これは傷病者の鼻と口に密着させるフェイスマスクと、吹き込み口(一方向弁)からなっていて、フィルターと併せて、傷病者の呼気や吐瀉物が救助者の口元にこないような設計となっています。

フェイスシールドとは違い、傷病者の顔と密着しなくて済むので、心理的なやりやすさも絶大です。

折り畳み式でコンパクトに収納でき、専用のポーチにはベルト通しが付いていて携帯が可能です。プール監視員やライフセイバーなどは常に携帯しておきたいものです。

ポケットマスクは、町中に設置された AED の付属品として用意されている場合もあります。


羽田空港のAEDと一緒に配備されていたポケットマスク
▲羽田空港で見つけたポケットマスク

ポケットマスクを練習できる講習

ポケットマスクを使った「口対マスク人工呼吸」は、フェイスシールドを使った人工呼吸法より簡便かつ有効に行えます。しかしその取り扱いにはコツがありますので、きちんとした訓練を受けることをおすすめします。
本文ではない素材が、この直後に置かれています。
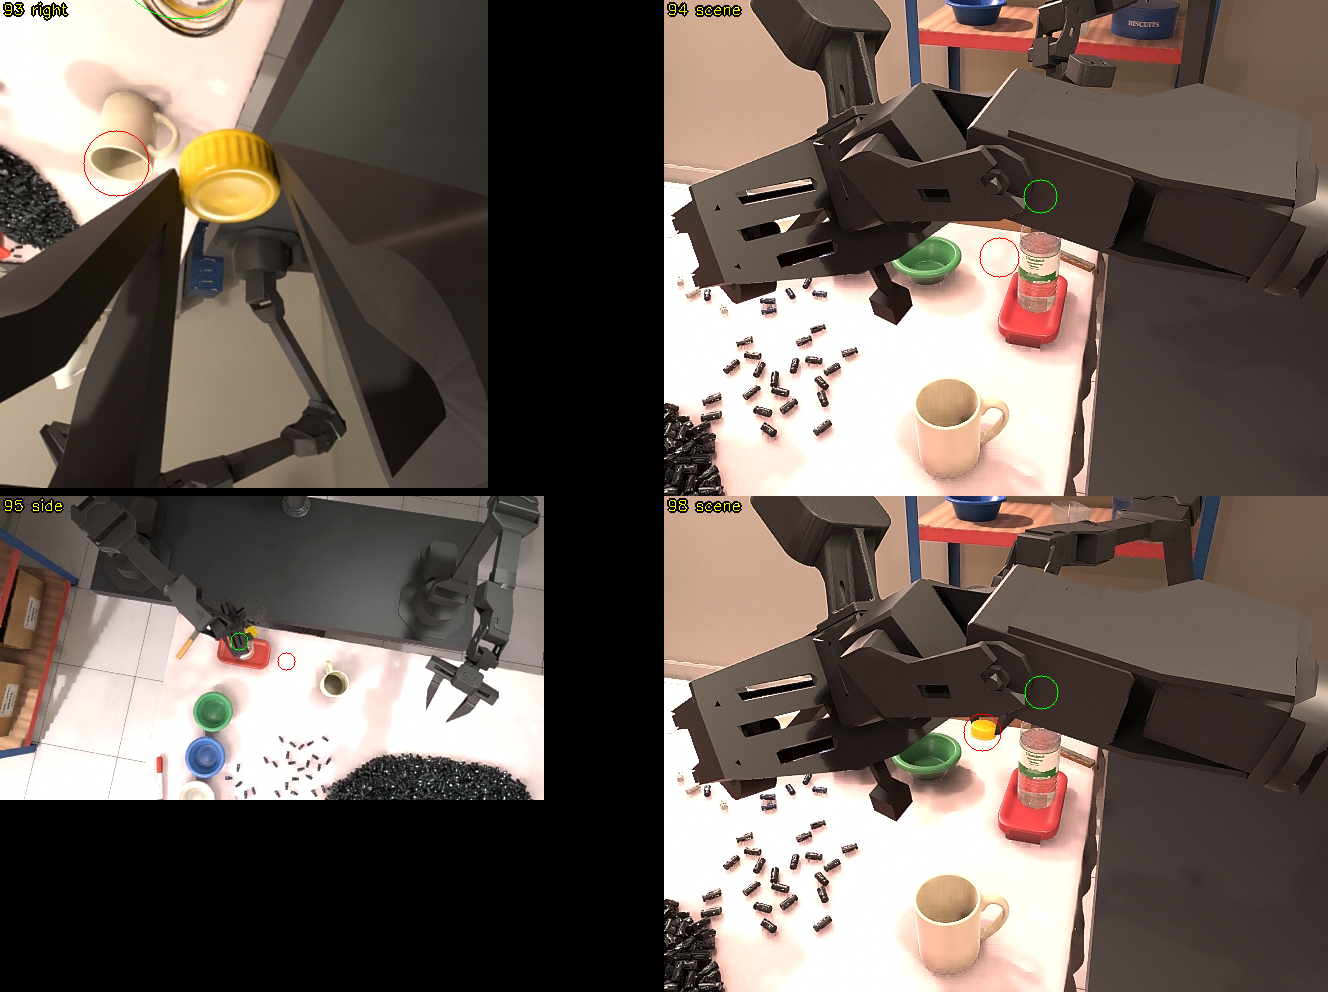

BLS横浜が開催するコースの中では、AHAハートセイバーCPR AEDコースBLSプロバイダーコース で、ポケットマスクの練習をしますし、エピペン&小児BLS講習 のような職業人向け講習でも、ポケットマスク人工呼吸を標準としています。

小児用ポケットマスク

↑乳幼児用の小さなポケットマスクもあります



※ポケットマスクとは厳密にはレールダル社の商品名ですが、救急蘇生用フェースマスクを総称してしばしばポケットマスクと呼ぶことがあります。なおアメリカ心臓協会AHAは特定メーカーのフェイスマスクを推奨してはいません。


フェイスシールドの位置づけ

もっとコンパクトな、透明ビニールシートでできたフェイスシールドもありますが、これらは医療機器ではなく雑貨扱いのもので、吐瀉物などをブロックする効果は検証されていません。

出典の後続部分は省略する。